国際医学誌 World Journal of Gastrointestinal Endoscopy(WJGE)に、内視鏡的粘膜下層剥離術(ESD)におけるトラクション法(牽引法)に関するコメンタリー論文が掲載されました。
本稿では、食道、胃、大腸のそれぞれの臓器において、トラクション法に関する重要な研究結果をもとに、現在の位置づけや今後の展望について述べています。
いずれの論文も無料で閲覧でき、PDFのダウンロードも可能です。以下に、それぞれの論文の概要とタイトルをまとめます。
👉ESDに関する基本事項については、こちらの記事をご参照ください。
食道ESD
食道ESDでは、糸付きクリップ法やトンネル法が有用と考えられます。食道は、ESDにおけるトラクション法の有効性が比較的確立されている臓器の一つと言えるかもしれません。
Mitsuru Nagata.
Two traction methods that can facilitate esophageal endoscopic submucosal dissection.

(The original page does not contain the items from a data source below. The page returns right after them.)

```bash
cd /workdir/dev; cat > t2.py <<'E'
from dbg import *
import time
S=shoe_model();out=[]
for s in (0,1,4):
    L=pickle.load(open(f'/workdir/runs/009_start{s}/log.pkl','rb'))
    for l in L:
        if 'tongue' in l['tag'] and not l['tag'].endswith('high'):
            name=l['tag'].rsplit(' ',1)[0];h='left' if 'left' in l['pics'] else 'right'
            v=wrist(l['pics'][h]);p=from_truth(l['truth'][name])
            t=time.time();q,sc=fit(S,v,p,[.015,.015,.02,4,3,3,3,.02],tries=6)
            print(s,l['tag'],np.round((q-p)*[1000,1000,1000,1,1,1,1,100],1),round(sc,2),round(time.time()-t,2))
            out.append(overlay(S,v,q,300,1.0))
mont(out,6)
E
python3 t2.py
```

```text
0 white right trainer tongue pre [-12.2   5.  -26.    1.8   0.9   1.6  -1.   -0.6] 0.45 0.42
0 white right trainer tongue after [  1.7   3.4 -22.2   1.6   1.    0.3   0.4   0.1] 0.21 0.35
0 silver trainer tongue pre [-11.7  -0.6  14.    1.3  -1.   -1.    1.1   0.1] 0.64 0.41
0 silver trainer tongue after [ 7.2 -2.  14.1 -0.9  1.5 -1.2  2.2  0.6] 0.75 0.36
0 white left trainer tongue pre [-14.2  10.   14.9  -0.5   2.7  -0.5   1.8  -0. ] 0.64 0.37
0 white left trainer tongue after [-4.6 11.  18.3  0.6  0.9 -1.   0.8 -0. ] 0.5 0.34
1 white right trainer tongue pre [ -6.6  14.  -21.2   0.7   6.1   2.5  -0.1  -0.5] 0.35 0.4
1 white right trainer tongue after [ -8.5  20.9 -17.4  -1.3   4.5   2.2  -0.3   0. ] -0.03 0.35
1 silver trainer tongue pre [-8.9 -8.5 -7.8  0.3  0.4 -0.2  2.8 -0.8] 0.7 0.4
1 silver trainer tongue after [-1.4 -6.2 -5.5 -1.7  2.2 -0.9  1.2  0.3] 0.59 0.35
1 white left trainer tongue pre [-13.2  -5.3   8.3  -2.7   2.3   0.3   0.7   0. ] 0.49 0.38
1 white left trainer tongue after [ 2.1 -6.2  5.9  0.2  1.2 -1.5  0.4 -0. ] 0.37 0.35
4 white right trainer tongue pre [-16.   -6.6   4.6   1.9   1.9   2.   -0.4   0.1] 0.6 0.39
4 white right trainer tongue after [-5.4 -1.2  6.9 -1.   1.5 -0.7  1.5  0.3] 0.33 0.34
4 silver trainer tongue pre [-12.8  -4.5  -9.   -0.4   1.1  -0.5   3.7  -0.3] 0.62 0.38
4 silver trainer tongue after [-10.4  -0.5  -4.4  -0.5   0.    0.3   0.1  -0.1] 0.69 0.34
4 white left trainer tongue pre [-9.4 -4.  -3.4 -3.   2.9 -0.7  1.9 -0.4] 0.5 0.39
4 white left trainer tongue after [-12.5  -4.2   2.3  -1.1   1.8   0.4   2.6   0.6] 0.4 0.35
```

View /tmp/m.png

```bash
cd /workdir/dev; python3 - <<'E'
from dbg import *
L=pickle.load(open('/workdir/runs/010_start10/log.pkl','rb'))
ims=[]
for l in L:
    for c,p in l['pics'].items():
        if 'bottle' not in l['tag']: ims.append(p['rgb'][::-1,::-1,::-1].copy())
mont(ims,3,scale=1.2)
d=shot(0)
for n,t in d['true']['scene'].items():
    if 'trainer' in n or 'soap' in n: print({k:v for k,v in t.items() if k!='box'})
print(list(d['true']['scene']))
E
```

World Journal of Gastrointestinal Endoscopy 2023; 15(4): 259-264.
胃ESD
胃ESDでは、病変の部位によって、糸付きクリップ法のように牽引方向が限定される方法では十分な効果が得られない場合があります。そのような症例では、S-Oクリップなど、牽引方向を調整できるデバイスが有用となる可能性があります。
Mitsuru Nagata.
Optimal traction direction in traction-assisted gastric endoscopic submucosal dissection.
World Journal of Gastrointestinal Endoscopy 2022; 14(11): 667-671.
大腸ESD
大腸ESDでは、内視鏡操作が難しいことや、腸管の屈曲などにより病変へアプローチしにくいことがあります。これらの課題は、トラクション法だけでは十分に克服できない場合があり、症例に応じたさらなる工夫が必要です。
近年では、難しい症例に対する選択肢として、浸水下で行うUnderwater ESDの有用性に関する報告も増えてきています。
Mitsuru Nagata.
Device-assisted traction methods in colorectal endoscopic submucosal dissection and options for difficult cases.
World Journal of Gastrointestinal Endoscopy 2023; 15(4): 265-272.